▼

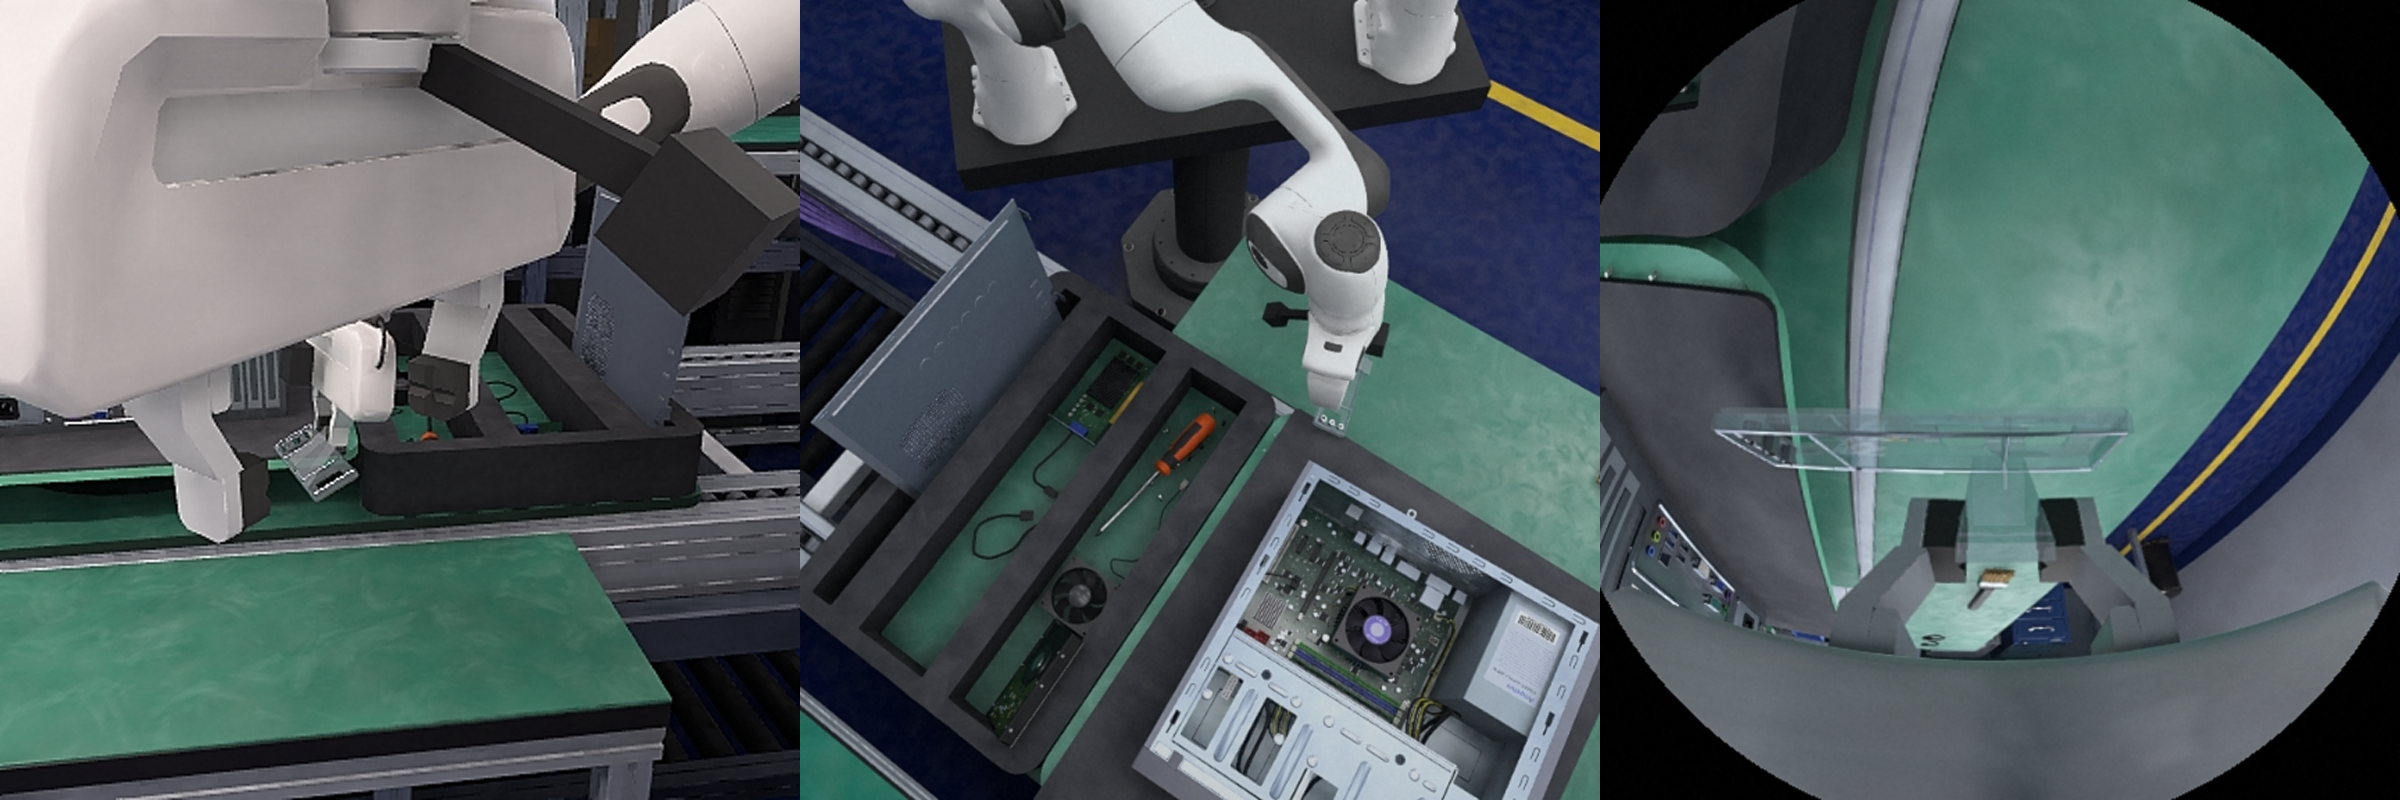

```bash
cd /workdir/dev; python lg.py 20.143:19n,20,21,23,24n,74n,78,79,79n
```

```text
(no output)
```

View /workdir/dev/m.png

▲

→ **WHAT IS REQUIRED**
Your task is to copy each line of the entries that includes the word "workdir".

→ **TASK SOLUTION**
cd /workdir/dev; python lg.py 20.143:19n,20,21,23,24n,74n,78,79,79n
View /workdir/dev/m.png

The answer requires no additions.